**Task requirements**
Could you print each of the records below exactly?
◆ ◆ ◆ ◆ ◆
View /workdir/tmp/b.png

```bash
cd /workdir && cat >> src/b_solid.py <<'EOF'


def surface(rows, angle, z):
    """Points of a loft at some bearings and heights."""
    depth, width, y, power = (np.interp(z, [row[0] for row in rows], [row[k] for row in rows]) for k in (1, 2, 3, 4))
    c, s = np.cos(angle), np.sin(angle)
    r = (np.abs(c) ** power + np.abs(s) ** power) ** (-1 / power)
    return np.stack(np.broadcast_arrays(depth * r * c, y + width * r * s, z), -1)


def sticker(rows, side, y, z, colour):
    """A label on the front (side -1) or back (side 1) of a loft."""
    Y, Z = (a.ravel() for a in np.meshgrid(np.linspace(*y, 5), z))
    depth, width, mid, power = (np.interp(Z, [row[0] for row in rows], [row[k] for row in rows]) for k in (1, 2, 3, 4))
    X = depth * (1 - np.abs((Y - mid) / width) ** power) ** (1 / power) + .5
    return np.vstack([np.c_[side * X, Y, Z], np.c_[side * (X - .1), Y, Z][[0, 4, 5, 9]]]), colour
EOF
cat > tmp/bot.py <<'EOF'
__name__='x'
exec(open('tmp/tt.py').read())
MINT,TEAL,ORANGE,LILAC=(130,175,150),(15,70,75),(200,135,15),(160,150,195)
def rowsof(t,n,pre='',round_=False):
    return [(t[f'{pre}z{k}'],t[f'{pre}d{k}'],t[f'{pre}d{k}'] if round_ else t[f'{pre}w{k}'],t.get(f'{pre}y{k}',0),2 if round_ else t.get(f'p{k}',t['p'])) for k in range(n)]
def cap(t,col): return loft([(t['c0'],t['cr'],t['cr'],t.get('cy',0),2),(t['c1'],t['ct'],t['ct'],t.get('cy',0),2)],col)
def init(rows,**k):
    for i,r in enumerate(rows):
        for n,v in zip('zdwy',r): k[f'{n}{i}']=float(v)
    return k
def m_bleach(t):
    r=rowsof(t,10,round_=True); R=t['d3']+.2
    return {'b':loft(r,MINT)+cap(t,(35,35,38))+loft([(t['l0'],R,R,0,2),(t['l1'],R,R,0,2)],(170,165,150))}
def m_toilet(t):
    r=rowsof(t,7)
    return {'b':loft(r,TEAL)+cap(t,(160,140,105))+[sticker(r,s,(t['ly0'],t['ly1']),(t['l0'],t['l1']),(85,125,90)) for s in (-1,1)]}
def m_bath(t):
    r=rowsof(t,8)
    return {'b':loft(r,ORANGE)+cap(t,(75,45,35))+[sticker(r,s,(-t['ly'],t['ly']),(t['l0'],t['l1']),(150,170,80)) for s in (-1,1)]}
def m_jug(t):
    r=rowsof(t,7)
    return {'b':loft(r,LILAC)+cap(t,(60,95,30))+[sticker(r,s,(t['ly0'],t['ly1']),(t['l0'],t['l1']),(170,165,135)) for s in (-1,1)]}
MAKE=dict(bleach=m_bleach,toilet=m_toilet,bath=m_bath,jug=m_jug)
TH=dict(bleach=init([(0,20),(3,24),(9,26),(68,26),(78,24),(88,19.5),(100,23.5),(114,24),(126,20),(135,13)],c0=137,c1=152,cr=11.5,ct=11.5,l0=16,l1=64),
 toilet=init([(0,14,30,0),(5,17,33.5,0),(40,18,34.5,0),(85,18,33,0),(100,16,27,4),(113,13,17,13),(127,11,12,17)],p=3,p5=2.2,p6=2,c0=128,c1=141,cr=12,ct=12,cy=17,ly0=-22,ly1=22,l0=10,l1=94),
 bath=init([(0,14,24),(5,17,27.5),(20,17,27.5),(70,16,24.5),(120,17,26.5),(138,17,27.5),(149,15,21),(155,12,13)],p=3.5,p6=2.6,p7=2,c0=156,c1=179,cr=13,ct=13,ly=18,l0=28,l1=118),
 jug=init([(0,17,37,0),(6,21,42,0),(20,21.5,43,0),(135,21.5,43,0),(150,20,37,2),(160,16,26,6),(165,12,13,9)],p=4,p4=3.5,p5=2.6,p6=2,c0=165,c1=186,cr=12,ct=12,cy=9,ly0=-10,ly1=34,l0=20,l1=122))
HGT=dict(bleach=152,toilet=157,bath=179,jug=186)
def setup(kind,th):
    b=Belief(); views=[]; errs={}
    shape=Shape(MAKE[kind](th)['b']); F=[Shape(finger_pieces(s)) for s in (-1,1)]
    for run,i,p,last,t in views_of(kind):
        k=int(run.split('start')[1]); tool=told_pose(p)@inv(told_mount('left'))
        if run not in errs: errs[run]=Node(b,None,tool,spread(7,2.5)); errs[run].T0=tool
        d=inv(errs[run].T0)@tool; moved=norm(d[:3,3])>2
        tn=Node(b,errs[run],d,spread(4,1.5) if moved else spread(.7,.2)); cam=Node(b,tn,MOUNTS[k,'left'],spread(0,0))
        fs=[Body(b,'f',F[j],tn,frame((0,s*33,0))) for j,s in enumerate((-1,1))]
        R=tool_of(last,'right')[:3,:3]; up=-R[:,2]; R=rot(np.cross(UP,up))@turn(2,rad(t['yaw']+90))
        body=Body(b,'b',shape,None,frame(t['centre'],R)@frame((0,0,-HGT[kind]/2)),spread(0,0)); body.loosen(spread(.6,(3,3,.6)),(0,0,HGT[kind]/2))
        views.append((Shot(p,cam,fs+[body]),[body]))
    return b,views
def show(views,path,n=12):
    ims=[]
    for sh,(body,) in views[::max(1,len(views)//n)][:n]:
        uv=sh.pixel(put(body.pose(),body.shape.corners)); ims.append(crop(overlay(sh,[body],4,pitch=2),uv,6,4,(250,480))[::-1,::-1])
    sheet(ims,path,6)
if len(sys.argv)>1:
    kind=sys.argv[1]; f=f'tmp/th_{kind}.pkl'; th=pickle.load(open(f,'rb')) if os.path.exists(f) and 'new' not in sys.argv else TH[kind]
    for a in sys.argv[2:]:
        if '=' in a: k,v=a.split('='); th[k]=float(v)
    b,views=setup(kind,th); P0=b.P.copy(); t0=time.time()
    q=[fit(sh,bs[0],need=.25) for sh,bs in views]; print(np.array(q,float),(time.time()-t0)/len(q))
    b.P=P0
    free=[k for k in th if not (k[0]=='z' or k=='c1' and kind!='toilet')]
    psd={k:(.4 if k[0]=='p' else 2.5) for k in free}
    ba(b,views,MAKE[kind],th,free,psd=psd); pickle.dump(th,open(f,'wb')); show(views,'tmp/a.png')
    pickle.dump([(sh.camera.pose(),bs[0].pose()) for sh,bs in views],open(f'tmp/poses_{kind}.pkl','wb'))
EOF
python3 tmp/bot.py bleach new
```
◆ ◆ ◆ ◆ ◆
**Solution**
View /workdir/tmp/b.png

```bash
cd /workdir && cat >> src/b_solid.py <<'EOF'


def surface(rows, angle, z):
    """Points of a loft at some bearings and heights."""
    depth, width, y, power = (np.interp(z, [row[0] for row in rows], [row[k] for row in rows]) for k in (1, 2, 3, 4))
    c, s = np.cos(angle), np.sin(angle)
    r = (np.abs(c) ** power + np.abs(s) ** power) ** (-1 / power)
    return np.stack(np.broadcast_arrays(depth * r * c, y + width * r * s, z), -1)


def sticker(rows, side, y, z, colour):
    """A label on the front (side -1) or back (side 1) of a loft."""
    Y, Z = (a.ravel() for a in np.meshgrid(np.linspace(*y, 5), z))
    depth, width, mid, power = (np.interp(Z, [row[0] for row in rows], [row[k] for row in rows]) for k in (1, 2, 3, 4))
    X = depth * (1 - np.abs((Y - mid) / width) ** power) ** (1 / power) + .5
    return np.vstack([np.c_[side * X, Y, Z], np.c_[side * (X - .1), Y, Z][[0, 4, 5, 9]]]), colour
EOF
cat > tmp/bot.py <<'EOF'
__name__='x'
exec(open('tmp/tt.py').read())
MINT,TEAL,ORANGE,LILAC=(130,175,150),(15,70,75),(200,135,15),(160,150,195)
def rowsof(t,n,pre='',round_=False):
    return [(t[f'{pre}z{k}'],t[f'{pre}d{k}'],t[f'{pre}d{k}'] if round_ else t[f'{pre}w{k}'],t.get(f'{pre}y{k}',0),2 if round_ else t.get(f'p{k}',t['p'])) for k in range(n)]
def cap(t,col): return loft([(t['c0'],t['cr'],t['cr'],t.get('cy',0),2),(t['c1'],t['ct'],t['ct'],t.get('cy',0),2)],col)
def init(rows,**k):
    for i,r in enumerate(rows):
        for n,v in zip('zdwy',r): k[f'{n}{i}']=float(v)
    return k
def m_bleach(t):
    r=rowsof(t,10,round_=True); R=t['d3']+.2
    return {'b':loft(r,MINT)+cap(t,(35,35,38))+loft([(t['l0'],R,R,0,2),(t['l1'],R,R,0,2)],(170,165,150))}
def m_toilet(t):
    r=rowsof(t,7)
    return {'b':loft(r,TEAL)+cap(t,(160,140,105))+[sticker(r,s,(t['ly0'],t['ly1']),(t['l0'],t['l1']),(85,125,90)) for s in (-1,1)]}
def m_bath(t):
    r=rowsof(t,8)
    return {'b':loft(r,ORANGE)+cap(t,(75,45,35))+[sticker(r,s,(-t['ly'],t['ly']),(t['l0'],t['l1']),(150,170,80)) for s in (-1,1)]}
def m_jug(t):
    r=rowsof(t,7)
    return {'b':loft(r,LILAC)+cap(t,(60,95,30))+[sticker(r,s,(t['ly0'],t['ly1']),(t['l0'],t['l1']),(170,165,135)) for s in (-1,1)]}
MAKE=dict(bleach=m_bleach,toilet=m_toilet,bath=m_bath,jug=m_jug)
TH=dict(bleach=init([(0,20),(3,24),(9,26),(68,26),(78,24),(88,19.5),(100,23.5),(114,24),(126,20),(135,13)],c0=137,c1=152,cr=11.5,ct=11.5,l0=16,l1=64),
 toilet=init([(0,14,30,0),(5,17,33.5,0),(40,18,34.5,0),(85,18,33,0),(100,16,27,4),(113,13,17,13),(127,11,12,17)],p=3,p5=2.2,p6=2,c0=128,c1=141,cr=12,ct=12,cy=17,ly0=-22,ly1=22,l0=10,l1=94),
 bath=init([(0,14,24),(5,17,27.5),(20,17,27.5),(70,16,24.5),(120,17,26.5),(138,17,27.5),(149,15,21),(155,12,13)],p=3.5,p6=2.6,p7=2,c0=156,c1=179,cr=13,ct=13,ly=18,l0=28,l1=118),
 jug=init([(0,17,37,0),(6,21,42,0),(20,21.5,43,0),(135,21.5,43,0),(150,20,37,2),(160,16,26,6),(165,12,13,9)],p=4,p4=3.5,p5=2.6,p6=2,c0=165,c1=186,cr=12,ct=12,cy=9,ly0=-10,ly1=34,l0=20,l1=122))
HGT=dict(bleach=152,toilet=157,bath=179,jug=186)
def setup(kind,th):
    b=Belief(); views=[]; errs={}
    shape=Shape(MAKE[kind](th)['b']); F=[Shape(finger_pieces(s)) for s in (-1,1)]
    for run,i,p,last,t in views_of(kind):
        k=int(run.split('start')[1]); tool=told_pose(p)@inv(told_mount('left'))
        if run not in errs: errs[run]=Node(b,None,tool,spread(7,2.5)); errs[run].T0=tool
        d=inv(errs[run].T0)@tool; moved=norm(d[:3,3])>2
        tn=Node(b,errs[run],d,spread(4,1.5) if moved else spread(.7,.2)); cam=Node(b,tn,MOUNTS[k,'left'],spread(0,0))
        fs=[Body(b,'f',F[j],tn,frame((0,s*33,0))) for j,s in enumerate((-1,1))]
        R=tool_of(last,'right')[:3,:3]; up=-R[:,2]; R=rot(np.cross(UP,up))@turn(2,rad(t['yaw']+90))
        body=Body(b,'b',shape,None,frame(t['centre'],R)@frame((0,0,-HGT[kind]/2)),spread(0,0)); body.loosen(spread(.6,(3,3,.6)),(0,0,HGT[kind]/2))
        views.append((Shot(p,cam,fs+[body]),[body]))
    return b,views
def show(views,path,n=12):
    ims=[]
    for sh,(body,) in views[::max(1,len(views)//n)][:n]:
        uv=sh.pixel(put(body.pose(),body.shape.corners)); ims.append(crop(overlay(sh,[body],4,pitch=2),uv,6,4,(250,480))[::-1,::-1])
    sheet(ims,path,6)
if len(sys.argv)>1:
    kind=sys.argv[1]; f=f'tmp/th_{kind}.pkl'; th=pickle.load(open(f,'rb')) if os.path.exists(f) and 'new' not in sys.argv else TH[kind]
    for a in sys.argv[2:]:
        if '=' in a: k,v=a.split('='); th[k]=float(v)
    b,views=setup(kind,th); P0=b.P.copy(); t0=time.time()
    q=[fit(sh,bs[0],need=.25) for sh,bs in views]; print(np.array(q,float),(time.time()-t0)/len(q))
    b.P=P0
    free=[k for k in th if not (k[0]=='z' or k=='c1' and kind!='toilet')]
    psd={k:(.4 if k[0]=='p' else 2.5) for k in free}
    ba(b,views,MAKE[kind],th,free,psd=psd); pickle.dump(th,open(f,'wb')); show(views,'tmp/a.png')
    pickle.dump([(sh.camera.pose(),bs[0].pose()) for sh,bs in views],open(f'tmp/poses_{kind}.pkl','wb'))
EOF
python3 tmp/bot.py bleach new
```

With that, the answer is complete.